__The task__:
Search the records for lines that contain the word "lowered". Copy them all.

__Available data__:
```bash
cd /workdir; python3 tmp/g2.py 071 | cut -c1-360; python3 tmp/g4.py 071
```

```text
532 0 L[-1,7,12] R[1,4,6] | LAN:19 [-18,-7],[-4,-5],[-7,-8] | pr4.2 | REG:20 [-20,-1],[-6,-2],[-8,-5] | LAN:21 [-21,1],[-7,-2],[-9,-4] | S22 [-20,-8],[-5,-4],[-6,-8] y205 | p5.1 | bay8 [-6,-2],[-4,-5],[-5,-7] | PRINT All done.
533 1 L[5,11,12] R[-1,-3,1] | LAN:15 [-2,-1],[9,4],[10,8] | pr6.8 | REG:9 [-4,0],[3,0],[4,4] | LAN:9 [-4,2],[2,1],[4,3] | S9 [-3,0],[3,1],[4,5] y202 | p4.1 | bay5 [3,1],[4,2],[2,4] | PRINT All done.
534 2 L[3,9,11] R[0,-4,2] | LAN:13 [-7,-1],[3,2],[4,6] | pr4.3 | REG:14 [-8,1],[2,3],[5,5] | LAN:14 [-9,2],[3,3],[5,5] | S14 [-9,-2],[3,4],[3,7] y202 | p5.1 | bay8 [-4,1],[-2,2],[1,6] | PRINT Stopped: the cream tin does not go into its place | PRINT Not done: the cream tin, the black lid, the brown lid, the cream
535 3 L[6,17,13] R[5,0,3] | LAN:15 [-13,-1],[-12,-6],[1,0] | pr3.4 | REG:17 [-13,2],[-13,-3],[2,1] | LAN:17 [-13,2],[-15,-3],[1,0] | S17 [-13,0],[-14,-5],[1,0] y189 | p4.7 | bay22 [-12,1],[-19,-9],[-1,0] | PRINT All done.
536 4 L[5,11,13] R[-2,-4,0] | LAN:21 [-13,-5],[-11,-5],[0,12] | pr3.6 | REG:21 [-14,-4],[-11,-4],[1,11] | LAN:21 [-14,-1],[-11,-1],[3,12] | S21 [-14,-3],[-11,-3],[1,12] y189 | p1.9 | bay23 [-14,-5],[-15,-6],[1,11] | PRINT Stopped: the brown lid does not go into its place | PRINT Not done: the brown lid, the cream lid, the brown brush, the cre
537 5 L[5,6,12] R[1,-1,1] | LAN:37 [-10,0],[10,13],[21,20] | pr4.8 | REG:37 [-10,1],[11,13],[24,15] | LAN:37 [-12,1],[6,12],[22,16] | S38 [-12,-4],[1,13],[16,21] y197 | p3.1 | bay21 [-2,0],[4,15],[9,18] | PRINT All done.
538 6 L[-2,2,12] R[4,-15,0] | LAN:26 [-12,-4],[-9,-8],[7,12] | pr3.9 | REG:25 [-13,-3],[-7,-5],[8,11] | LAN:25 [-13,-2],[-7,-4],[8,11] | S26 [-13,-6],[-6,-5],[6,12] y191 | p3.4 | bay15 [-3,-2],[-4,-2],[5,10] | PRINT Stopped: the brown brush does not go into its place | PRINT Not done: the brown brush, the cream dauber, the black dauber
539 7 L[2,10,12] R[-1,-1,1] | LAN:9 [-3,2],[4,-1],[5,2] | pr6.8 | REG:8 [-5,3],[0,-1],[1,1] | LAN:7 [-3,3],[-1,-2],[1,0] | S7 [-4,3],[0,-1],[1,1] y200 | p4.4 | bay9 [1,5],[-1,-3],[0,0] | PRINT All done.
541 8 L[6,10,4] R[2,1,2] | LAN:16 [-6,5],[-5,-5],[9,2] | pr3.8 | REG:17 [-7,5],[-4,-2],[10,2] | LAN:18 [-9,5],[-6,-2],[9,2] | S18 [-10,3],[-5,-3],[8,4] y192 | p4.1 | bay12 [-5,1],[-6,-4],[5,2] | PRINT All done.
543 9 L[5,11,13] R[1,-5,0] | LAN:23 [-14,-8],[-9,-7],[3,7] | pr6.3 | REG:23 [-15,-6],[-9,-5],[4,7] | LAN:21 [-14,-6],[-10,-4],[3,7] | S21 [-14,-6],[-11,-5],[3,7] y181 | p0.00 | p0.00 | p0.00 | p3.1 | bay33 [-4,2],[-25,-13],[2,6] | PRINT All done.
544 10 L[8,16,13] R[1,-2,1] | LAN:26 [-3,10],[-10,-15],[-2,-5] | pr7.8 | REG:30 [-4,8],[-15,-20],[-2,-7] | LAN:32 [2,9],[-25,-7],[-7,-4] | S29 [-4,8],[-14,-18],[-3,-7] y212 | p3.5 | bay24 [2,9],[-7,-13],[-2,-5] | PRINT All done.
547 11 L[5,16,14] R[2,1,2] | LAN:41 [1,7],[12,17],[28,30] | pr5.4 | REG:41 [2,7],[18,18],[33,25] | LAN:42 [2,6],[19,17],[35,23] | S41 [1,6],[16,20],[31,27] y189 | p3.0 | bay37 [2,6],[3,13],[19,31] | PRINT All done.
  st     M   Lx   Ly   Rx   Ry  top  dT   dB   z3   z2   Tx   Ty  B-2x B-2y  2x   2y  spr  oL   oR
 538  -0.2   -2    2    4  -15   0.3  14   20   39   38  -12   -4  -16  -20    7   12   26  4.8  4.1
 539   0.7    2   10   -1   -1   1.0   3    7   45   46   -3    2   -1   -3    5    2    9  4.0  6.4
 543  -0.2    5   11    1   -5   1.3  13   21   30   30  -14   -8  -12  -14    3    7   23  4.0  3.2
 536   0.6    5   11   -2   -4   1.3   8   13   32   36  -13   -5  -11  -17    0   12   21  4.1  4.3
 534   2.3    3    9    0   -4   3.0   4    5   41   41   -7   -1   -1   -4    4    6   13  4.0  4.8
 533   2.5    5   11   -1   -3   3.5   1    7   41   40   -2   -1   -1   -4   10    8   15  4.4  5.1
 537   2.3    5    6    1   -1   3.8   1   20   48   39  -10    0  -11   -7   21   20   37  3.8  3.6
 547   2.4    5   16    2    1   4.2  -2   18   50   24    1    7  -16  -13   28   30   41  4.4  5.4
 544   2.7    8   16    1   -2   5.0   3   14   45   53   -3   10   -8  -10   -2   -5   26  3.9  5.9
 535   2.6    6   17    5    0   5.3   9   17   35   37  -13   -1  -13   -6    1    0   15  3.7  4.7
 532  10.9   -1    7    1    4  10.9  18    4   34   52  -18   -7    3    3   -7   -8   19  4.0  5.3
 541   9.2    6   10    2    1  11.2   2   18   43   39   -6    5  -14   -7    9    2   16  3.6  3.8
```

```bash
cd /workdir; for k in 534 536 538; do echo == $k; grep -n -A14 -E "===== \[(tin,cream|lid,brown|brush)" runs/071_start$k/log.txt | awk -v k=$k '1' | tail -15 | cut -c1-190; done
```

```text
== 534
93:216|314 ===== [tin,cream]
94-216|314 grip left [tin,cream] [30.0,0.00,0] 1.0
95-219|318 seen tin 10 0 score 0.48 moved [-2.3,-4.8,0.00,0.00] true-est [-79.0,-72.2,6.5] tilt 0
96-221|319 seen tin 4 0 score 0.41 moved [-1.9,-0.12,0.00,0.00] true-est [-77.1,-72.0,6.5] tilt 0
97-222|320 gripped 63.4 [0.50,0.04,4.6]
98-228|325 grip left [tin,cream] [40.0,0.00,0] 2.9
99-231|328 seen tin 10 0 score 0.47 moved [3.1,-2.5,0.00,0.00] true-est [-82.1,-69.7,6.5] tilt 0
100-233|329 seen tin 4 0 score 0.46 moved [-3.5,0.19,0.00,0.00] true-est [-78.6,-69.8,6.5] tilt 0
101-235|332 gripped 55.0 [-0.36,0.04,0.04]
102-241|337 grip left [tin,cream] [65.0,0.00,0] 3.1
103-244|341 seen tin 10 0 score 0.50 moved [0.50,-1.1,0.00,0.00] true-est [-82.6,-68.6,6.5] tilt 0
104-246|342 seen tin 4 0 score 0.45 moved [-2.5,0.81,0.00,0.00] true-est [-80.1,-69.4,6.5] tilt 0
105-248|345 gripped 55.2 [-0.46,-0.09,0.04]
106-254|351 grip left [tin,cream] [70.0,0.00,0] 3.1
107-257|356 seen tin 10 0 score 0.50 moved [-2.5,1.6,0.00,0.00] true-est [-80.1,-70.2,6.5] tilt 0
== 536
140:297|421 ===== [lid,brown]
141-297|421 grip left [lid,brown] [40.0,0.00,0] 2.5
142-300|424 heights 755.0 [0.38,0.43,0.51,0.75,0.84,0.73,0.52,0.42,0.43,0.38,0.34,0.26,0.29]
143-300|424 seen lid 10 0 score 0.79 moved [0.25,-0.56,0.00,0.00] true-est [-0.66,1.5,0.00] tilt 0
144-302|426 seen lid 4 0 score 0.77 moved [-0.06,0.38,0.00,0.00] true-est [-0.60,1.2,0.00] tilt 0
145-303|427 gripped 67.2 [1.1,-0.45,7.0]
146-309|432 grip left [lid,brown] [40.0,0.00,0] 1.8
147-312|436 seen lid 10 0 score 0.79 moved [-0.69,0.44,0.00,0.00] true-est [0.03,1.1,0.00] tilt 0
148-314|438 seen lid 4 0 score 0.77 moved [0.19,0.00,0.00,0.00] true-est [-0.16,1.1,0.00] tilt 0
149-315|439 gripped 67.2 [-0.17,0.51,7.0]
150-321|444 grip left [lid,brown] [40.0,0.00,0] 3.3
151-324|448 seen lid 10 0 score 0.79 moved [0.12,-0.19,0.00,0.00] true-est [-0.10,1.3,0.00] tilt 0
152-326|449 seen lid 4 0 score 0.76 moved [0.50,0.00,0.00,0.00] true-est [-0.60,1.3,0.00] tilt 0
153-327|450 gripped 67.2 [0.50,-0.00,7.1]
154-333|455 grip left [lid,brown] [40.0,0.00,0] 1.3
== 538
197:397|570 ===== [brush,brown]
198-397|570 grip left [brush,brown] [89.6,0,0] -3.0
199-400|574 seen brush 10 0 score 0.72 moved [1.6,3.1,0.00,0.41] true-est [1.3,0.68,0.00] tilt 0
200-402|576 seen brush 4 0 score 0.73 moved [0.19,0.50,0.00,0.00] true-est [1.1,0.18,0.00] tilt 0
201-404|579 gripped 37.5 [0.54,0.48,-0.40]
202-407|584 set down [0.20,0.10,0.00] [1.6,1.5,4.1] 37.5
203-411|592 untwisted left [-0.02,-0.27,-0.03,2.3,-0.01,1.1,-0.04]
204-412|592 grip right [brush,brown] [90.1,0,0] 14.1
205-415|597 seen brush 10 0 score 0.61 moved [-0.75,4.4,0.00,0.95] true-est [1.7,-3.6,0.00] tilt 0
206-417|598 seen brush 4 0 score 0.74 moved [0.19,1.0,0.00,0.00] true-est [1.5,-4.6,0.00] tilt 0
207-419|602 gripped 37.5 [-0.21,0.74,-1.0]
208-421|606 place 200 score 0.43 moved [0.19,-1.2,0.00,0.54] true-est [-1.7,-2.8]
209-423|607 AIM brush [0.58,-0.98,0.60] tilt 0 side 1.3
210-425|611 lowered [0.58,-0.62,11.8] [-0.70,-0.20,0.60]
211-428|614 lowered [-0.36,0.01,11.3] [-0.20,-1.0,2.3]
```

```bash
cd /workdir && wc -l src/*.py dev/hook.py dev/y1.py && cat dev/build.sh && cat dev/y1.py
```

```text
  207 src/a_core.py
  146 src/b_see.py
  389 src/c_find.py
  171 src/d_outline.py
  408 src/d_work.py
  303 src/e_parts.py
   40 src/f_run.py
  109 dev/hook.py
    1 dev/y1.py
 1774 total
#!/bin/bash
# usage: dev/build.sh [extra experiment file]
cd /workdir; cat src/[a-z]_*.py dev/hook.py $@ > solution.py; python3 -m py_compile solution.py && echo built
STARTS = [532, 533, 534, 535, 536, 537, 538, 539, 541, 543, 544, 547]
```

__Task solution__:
210-425|611 lowered [0.58,-0.62,11.8] [-0.70,-0.20,0.60]
211-428|614 lowered [-0.36,0.01,11.3] [-0.20,-1.0,2.3]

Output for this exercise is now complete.